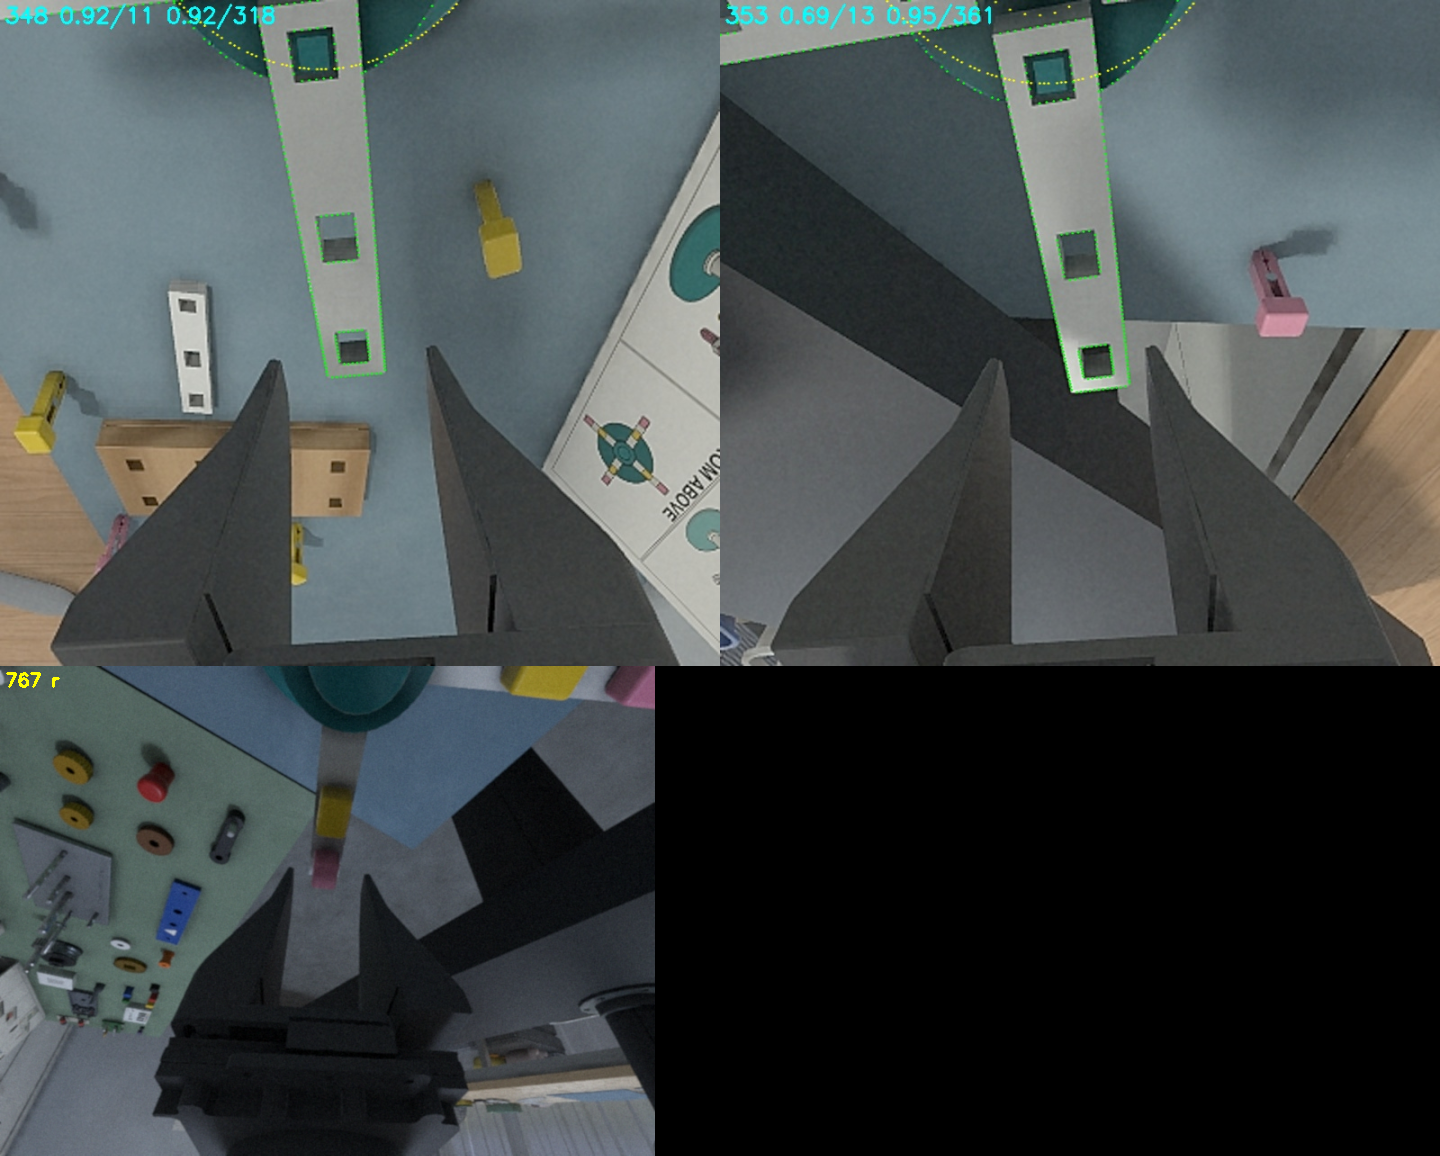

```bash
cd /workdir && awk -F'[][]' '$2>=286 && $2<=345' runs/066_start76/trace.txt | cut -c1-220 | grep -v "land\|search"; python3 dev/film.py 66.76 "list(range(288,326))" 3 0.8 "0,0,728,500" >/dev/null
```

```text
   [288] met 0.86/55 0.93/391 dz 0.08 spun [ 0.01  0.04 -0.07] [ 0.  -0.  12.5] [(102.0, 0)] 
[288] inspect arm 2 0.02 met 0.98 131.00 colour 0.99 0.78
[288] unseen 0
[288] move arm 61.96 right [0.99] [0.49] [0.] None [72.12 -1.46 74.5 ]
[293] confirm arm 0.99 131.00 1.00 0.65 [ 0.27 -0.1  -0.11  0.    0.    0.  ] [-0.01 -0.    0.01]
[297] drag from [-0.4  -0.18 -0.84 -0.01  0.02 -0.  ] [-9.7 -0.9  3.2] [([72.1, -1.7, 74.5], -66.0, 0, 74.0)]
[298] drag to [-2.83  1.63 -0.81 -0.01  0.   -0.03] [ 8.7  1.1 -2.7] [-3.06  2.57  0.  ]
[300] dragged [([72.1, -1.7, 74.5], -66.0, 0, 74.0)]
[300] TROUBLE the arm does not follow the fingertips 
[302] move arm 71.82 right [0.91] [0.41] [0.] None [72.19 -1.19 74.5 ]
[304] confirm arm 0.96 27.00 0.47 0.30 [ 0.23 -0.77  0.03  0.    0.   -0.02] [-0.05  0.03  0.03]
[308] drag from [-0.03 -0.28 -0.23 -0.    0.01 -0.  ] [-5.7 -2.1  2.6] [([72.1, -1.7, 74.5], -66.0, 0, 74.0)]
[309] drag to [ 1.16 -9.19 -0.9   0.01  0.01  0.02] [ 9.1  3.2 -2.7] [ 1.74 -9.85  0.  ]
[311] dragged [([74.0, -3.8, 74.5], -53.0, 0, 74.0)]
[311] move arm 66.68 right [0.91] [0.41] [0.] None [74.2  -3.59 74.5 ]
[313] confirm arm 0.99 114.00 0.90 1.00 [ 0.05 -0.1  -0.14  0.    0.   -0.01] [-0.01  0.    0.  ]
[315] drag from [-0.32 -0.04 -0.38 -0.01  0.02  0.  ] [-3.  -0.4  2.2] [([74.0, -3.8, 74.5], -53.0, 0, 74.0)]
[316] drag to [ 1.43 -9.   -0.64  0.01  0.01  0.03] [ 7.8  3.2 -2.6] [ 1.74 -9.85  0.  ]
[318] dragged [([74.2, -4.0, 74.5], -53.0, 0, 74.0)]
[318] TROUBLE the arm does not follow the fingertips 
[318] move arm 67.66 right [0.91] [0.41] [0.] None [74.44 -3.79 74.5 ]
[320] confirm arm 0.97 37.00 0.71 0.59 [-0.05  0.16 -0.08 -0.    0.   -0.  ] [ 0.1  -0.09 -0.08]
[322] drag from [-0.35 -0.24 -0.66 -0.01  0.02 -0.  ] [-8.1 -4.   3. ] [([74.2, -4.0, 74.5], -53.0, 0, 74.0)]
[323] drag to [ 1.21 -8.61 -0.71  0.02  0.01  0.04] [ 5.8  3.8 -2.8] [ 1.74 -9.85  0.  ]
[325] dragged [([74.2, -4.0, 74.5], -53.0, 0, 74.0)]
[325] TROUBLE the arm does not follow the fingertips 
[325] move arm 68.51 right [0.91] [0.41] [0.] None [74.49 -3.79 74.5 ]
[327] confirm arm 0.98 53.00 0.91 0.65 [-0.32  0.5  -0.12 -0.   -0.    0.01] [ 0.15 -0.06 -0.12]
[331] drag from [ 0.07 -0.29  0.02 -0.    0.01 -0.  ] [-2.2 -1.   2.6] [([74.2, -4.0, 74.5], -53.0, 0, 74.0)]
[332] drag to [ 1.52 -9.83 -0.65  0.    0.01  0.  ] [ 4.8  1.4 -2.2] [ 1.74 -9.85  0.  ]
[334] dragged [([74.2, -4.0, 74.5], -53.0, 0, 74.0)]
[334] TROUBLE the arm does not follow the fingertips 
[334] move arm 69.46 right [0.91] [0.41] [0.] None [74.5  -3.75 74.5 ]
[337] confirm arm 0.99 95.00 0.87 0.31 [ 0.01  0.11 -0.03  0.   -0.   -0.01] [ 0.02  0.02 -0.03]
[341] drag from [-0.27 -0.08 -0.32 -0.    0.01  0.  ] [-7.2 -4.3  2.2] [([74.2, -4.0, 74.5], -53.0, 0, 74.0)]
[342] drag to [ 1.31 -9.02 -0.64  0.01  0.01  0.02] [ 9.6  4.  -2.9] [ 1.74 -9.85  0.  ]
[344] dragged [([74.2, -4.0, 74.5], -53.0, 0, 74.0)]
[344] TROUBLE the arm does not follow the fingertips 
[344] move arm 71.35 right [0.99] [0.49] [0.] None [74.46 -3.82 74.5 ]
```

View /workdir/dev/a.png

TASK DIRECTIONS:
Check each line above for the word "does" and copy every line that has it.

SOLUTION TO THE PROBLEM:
[300] TROUBLE the arm does not follow the fingertips 
[318] TROUBLE the arm does not follow the fingertips 
[325] TROUBLE the arm does not follow the fingertips 
[334] TROUBLE the arm does not follow the fingertips 
[344] TROUBLE the arm does not follow the fingertips 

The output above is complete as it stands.